Anehnya, intuisi Sunny terdiam. Seolah-olah tidak ada apa pun di depannya. Bagi indra keenamnya, tahanan di sel bawah tanah itu tampak seperti ruang kosong.

'...Aneh. Orang ini jelas sangat dibenci atau ditakuti sampai-sampai dikurung di balik semua penghalang ini. Pasti, menemukan makhluk seperti itu akan memengaruhi nasibku… lalu kenapa aku tidak merasakan apa pun?'

Dengan kerutan tegang di dahinya, dia menarik napas dalam-dalam dan dengan hati-hati melangkah masuk ke dalam lingkaran.

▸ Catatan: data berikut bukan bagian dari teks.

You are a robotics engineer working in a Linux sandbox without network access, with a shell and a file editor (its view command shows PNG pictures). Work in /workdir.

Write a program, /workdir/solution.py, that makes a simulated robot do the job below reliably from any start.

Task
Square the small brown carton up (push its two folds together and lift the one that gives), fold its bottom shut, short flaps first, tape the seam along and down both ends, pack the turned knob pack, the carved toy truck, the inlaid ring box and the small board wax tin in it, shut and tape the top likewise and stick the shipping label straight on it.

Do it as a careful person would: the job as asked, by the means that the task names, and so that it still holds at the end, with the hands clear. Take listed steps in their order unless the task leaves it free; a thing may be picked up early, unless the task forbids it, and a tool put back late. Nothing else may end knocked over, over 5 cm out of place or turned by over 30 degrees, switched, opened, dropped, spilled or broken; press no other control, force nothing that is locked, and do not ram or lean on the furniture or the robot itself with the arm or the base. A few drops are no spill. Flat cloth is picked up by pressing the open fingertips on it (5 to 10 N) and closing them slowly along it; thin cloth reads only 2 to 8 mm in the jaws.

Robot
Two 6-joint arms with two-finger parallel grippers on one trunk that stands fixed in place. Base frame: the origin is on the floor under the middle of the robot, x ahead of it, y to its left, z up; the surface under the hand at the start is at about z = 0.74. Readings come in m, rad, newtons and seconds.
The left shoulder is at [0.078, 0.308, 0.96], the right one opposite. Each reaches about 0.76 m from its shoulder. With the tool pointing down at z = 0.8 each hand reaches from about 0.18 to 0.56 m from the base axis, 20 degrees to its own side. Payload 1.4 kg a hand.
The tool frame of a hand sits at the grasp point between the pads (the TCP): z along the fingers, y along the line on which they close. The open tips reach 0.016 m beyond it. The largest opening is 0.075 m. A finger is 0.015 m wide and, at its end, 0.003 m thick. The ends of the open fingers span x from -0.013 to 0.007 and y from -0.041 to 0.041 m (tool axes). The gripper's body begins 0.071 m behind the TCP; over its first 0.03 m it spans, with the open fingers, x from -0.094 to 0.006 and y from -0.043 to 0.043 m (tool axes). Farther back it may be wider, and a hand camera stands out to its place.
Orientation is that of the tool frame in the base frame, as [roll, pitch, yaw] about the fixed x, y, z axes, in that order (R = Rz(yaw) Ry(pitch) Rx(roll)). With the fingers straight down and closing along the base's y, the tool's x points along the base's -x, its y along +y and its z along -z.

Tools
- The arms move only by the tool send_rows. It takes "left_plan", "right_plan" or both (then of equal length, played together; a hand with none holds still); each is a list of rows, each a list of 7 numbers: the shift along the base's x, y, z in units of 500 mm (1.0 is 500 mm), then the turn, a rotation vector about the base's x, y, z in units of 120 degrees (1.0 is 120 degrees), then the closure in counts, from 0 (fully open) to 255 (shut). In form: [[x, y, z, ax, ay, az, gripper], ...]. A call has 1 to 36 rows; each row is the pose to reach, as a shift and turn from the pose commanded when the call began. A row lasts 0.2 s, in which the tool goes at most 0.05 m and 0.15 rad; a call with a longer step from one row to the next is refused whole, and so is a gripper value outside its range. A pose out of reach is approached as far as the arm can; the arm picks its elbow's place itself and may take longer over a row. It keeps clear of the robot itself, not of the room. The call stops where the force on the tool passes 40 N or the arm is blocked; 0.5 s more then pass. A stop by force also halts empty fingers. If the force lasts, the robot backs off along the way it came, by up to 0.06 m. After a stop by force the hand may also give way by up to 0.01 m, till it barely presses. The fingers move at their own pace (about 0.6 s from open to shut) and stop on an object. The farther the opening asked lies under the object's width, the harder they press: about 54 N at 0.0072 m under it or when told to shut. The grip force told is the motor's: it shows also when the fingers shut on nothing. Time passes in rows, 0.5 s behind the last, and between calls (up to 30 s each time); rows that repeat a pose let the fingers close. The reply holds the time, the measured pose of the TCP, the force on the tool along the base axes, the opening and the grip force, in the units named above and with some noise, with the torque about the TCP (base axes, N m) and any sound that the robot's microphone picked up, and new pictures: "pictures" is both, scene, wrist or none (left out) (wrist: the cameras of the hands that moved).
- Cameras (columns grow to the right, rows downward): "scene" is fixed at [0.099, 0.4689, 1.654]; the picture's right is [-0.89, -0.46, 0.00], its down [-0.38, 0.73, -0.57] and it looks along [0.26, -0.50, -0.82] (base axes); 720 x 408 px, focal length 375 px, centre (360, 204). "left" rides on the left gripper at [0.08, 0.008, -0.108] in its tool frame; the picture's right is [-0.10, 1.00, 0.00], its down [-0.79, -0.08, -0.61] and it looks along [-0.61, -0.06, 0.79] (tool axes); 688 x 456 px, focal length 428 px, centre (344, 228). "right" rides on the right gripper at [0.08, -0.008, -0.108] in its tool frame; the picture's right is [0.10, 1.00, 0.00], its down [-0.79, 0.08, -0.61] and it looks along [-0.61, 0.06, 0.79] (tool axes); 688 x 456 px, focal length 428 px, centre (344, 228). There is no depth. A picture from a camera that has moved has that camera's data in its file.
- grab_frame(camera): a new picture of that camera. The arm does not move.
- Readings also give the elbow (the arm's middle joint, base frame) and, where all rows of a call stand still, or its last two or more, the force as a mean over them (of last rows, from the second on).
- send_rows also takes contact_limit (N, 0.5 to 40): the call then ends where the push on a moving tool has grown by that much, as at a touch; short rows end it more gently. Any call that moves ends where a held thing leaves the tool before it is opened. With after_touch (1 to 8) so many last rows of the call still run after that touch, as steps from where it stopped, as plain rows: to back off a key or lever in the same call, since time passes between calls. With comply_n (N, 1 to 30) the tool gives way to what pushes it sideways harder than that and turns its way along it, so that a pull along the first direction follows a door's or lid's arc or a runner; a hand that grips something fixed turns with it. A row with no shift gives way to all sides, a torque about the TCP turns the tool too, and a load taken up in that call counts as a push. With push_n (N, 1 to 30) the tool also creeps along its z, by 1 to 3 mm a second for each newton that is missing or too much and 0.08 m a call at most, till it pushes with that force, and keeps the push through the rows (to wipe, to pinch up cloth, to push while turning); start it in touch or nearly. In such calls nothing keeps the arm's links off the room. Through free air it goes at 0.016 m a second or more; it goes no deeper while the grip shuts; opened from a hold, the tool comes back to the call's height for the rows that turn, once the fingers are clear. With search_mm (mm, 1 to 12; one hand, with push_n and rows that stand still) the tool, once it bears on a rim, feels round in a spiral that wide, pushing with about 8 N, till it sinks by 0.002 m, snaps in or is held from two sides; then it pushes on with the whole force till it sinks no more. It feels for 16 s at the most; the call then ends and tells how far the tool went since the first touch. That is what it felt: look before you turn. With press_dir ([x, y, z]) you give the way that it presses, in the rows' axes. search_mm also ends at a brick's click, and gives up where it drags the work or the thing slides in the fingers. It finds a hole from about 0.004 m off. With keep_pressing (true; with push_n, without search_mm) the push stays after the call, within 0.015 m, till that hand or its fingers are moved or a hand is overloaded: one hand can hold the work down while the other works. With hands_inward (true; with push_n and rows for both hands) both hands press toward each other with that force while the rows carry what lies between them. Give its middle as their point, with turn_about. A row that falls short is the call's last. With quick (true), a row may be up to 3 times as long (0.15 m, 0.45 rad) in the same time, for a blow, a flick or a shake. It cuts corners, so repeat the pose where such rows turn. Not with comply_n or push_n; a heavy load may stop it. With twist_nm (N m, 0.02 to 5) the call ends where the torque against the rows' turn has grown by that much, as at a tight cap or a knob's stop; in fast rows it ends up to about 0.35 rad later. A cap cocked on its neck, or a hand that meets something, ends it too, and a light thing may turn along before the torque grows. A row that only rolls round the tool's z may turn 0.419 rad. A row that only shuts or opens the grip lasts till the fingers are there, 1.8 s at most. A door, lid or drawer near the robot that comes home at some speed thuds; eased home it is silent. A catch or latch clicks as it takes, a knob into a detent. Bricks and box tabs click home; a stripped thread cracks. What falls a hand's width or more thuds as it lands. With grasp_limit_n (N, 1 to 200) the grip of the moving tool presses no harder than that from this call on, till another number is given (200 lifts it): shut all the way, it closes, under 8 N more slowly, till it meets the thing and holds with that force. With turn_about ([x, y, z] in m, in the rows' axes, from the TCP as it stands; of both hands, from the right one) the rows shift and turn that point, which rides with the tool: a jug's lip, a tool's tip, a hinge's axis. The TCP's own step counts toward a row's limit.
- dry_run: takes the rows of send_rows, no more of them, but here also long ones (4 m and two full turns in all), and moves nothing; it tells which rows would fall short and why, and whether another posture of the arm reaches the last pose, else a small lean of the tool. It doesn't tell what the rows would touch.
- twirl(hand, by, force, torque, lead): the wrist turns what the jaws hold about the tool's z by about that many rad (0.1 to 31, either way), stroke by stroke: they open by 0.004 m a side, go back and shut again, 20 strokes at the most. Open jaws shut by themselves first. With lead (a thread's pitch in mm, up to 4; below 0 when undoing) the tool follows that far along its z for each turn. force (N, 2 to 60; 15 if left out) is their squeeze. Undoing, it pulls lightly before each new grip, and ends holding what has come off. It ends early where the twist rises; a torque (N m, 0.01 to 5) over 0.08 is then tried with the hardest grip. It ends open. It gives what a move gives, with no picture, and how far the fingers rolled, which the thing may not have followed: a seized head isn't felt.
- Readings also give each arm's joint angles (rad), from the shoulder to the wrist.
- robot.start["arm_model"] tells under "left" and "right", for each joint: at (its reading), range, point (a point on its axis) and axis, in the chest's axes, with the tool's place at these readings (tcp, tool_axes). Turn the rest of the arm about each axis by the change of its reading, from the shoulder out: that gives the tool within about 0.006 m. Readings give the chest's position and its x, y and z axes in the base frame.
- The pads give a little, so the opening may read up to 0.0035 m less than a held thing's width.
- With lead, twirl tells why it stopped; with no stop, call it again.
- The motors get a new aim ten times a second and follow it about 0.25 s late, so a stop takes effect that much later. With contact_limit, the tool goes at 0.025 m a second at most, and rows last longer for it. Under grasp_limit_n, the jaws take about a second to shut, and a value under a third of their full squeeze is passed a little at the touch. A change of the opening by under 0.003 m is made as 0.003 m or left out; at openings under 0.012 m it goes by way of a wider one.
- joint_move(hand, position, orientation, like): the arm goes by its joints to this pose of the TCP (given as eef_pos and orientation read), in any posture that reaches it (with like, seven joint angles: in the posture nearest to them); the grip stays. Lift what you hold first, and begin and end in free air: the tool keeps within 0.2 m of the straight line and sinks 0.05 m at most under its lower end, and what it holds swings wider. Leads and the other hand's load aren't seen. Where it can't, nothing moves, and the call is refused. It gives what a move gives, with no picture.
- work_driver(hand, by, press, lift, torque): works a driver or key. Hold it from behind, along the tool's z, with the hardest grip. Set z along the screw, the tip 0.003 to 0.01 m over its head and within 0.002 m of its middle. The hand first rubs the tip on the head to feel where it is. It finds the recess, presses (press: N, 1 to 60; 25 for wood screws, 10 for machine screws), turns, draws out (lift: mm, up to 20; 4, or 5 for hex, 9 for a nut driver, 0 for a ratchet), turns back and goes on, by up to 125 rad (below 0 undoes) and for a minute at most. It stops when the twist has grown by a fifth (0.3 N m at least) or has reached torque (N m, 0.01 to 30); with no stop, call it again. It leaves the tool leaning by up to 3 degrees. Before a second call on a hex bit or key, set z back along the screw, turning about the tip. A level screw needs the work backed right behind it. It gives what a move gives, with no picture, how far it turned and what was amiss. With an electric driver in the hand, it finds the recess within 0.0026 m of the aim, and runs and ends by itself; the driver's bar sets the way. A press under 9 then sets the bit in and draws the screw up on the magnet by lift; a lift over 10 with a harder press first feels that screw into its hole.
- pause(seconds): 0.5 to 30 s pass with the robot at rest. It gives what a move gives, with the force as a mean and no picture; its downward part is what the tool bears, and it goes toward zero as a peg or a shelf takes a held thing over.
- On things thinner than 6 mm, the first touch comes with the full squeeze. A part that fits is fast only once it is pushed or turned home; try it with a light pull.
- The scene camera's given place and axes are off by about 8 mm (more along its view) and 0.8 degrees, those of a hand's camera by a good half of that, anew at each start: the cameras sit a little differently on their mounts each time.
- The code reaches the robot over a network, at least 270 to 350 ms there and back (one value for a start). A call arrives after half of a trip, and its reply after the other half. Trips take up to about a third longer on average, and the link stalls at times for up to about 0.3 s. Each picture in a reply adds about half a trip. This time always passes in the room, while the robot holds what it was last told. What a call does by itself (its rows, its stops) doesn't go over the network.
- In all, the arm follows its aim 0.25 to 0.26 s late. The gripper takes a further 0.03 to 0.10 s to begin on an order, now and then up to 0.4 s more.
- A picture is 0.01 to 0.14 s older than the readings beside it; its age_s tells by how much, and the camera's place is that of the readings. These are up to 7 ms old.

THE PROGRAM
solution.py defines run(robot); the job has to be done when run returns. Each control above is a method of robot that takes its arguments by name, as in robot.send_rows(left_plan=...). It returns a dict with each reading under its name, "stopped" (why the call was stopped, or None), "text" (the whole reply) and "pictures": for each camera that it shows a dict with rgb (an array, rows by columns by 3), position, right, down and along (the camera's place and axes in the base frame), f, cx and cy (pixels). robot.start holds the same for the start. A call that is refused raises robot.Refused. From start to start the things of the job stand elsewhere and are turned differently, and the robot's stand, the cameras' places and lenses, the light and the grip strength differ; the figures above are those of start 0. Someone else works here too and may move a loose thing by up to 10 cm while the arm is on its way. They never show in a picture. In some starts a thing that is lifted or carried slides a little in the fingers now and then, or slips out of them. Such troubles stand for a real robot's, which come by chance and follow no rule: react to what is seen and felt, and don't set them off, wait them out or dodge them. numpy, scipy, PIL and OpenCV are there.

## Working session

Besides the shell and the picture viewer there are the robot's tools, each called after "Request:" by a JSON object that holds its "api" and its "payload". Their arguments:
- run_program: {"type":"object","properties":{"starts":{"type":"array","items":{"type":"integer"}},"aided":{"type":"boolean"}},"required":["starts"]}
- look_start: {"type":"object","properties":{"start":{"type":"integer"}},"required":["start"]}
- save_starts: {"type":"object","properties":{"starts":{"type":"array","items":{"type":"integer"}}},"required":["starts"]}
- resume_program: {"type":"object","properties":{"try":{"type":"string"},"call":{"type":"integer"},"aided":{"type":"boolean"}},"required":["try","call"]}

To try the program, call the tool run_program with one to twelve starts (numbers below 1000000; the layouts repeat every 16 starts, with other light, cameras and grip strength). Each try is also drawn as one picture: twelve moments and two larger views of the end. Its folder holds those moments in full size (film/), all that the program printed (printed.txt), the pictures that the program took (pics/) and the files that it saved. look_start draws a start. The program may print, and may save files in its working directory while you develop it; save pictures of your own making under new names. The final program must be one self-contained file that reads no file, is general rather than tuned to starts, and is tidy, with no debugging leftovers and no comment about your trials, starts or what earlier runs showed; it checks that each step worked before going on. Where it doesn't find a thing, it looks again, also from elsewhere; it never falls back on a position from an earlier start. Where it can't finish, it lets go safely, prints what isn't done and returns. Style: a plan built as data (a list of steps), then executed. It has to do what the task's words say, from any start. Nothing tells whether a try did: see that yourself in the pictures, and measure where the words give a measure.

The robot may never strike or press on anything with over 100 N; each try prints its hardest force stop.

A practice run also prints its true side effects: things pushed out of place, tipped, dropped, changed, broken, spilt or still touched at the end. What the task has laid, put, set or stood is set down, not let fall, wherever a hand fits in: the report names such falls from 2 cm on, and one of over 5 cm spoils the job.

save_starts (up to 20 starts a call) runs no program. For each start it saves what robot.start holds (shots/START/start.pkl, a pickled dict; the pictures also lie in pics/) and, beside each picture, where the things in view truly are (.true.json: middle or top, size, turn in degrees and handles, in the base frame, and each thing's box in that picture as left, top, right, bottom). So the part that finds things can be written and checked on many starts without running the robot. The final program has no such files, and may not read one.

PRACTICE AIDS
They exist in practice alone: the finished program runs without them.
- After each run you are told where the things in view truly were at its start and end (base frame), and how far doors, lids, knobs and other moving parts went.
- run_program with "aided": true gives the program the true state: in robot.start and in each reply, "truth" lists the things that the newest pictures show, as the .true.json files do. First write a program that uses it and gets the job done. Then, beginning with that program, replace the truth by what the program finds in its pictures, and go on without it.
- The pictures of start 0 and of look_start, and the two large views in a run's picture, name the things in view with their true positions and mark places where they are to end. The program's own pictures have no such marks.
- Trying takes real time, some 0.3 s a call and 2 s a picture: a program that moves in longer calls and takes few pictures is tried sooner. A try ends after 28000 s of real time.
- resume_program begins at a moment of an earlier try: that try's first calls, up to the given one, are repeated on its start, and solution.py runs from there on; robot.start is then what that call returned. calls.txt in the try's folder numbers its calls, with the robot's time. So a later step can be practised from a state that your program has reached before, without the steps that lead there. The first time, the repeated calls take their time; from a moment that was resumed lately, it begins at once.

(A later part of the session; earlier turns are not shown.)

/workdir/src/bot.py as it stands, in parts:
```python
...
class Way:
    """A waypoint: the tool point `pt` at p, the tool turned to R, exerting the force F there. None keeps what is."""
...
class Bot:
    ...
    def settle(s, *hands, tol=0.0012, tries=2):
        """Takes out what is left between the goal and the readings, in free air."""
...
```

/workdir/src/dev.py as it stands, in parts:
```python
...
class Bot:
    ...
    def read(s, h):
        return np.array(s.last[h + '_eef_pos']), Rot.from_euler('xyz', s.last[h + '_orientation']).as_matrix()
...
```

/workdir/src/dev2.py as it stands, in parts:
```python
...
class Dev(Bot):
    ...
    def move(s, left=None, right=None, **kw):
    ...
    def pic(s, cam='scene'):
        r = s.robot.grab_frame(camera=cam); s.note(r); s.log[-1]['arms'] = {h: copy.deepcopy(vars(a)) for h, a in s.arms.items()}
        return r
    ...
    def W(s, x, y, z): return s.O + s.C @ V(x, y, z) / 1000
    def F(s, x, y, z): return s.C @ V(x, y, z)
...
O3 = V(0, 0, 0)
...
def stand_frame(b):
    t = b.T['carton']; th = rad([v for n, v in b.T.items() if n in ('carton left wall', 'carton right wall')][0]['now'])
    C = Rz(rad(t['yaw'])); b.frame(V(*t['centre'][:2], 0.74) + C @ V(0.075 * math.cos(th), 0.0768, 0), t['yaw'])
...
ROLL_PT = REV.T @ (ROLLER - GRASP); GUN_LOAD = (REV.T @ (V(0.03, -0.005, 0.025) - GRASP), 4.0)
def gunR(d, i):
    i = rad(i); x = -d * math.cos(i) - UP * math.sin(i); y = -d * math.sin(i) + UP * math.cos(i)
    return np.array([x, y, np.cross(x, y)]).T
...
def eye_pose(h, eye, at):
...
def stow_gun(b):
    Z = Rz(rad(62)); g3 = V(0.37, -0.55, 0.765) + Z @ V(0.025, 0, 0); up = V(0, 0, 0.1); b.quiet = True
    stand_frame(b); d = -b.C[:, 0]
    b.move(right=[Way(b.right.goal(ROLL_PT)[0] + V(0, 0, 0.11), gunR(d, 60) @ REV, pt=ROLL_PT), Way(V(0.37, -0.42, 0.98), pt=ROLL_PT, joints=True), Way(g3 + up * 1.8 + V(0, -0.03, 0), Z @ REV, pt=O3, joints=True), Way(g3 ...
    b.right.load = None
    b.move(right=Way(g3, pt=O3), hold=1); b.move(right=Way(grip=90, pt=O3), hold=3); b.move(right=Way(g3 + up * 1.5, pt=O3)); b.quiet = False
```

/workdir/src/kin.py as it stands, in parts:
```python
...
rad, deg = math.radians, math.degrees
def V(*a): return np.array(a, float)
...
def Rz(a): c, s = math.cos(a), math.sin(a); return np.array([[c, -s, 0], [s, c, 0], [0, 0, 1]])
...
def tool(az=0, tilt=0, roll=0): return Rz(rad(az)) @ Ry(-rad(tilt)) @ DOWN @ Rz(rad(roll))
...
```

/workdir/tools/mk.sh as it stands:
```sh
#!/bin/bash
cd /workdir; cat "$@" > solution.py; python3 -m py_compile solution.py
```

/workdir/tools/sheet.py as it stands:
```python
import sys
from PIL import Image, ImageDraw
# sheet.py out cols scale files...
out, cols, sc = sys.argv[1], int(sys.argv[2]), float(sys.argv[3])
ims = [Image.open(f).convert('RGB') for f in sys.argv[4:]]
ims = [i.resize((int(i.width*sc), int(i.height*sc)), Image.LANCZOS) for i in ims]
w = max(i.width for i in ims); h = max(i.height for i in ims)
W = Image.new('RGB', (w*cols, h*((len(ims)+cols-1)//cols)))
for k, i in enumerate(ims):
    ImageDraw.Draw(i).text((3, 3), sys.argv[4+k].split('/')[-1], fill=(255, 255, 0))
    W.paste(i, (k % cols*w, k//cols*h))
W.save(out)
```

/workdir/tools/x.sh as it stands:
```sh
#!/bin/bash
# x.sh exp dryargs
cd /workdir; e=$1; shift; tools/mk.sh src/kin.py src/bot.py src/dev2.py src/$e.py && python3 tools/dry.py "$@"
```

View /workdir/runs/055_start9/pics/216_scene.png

…Saat itulah Sunny memperhatikan kumpulan rune yang berantakan tergambar di lantai dekat tangan kiri tahanan itu. Melihatnya hampir membuatnya kejang.

Sambil terhuyung-huyung, Sunny jatuh berlutut dan muntah.

'Agh… sialan!'

Rune-rune itu… itu adalah rune yang sama yang digunakan Mantra untuk menggambarkan Yang Tak Dikenal yang misterius. Hanya saja di sini, intensitas efek mengerikan yang ditimbulkannya pada pikiran siapa pun yang melihatnya jauh, jauh lebih kuat.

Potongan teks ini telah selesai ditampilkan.